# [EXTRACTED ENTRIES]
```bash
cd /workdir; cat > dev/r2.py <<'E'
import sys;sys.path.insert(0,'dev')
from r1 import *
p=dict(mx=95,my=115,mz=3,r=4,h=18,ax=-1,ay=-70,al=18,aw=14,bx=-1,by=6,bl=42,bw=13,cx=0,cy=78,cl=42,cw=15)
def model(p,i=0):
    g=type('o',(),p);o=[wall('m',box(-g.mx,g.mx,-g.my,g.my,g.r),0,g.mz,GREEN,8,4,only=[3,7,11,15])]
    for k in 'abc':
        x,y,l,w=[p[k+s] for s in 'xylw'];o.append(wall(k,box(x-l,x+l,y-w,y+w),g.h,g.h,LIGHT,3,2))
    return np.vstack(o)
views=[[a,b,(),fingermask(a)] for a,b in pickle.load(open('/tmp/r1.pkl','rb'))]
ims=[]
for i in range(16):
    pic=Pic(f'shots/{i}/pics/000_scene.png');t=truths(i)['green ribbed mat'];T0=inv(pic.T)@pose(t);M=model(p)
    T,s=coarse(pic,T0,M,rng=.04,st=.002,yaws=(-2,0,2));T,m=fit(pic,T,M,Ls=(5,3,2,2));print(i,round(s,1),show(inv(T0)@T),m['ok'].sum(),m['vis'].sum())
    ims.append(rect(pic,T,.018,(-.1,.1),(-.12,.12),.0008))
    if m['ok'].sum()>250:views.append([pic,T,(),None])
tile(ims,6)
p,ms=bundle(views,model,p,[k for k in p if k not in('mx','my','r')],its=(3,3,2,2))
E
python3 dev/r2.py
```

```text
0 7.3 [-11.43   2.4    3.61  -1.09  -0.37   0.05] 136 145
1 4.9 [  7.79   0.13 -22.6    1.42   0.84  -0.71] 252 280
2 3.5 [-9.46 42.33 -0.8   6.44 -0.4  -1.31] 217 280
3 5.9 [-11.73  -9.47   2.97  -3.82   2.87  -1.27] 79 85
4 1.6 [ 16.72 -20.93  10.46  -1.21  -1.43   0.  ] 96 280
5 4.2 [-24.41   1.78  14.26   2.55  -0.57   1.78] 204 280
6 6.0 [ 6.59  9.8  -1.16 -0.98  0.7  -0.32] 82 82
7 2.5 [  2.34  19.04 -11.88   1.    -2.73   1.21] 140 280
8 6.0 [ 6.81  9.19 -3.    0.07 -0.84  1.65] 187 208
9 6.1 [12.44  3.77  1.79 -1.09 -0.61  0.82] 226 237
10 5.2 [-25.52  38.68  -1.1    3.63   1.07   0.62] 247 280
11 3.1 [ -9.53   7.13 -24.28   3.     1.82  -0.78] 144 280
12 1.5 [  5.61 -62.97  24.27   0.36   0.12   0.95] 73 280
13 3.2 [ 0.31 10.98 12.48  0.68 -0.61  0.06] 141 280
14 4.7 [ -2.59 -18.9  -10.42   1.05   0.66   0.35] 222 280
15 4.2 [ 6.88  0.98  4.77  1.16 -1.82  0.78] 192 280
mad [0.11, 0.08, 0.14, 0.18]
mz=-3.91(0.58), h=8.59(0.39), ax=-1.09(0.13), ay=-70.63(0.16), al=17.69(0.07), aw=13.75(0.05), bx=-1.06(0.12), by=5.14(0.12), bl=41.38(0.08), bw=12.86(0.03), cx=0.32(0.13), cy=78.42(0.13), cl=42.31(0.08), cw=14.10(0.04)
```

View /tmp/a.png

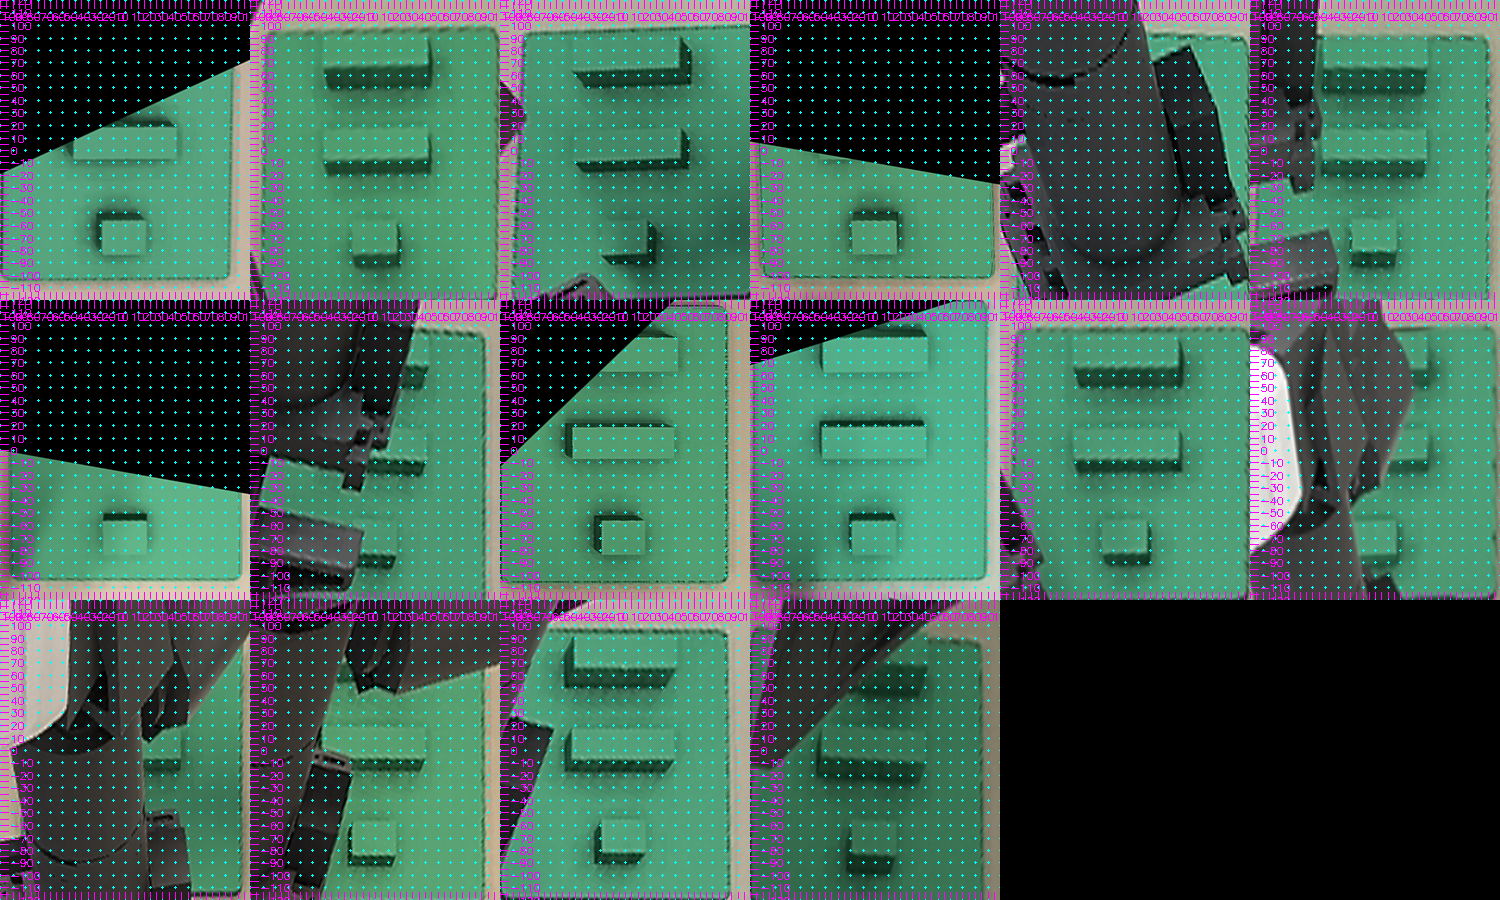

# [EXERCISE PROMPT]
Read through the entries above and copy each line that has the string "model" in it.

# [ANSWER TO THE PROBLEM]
def model(p,i=0):
    pic=Pic(f'shots/{i}/pics/000_scene.png');t=truths(i)['green ribbed mat'];T0=inv(pic.T)@pose(t);M=model(p)
p,ms=bundle(views,model,p,[k for k in p if k not in('mx','my','r')],its=(3,3,2,2))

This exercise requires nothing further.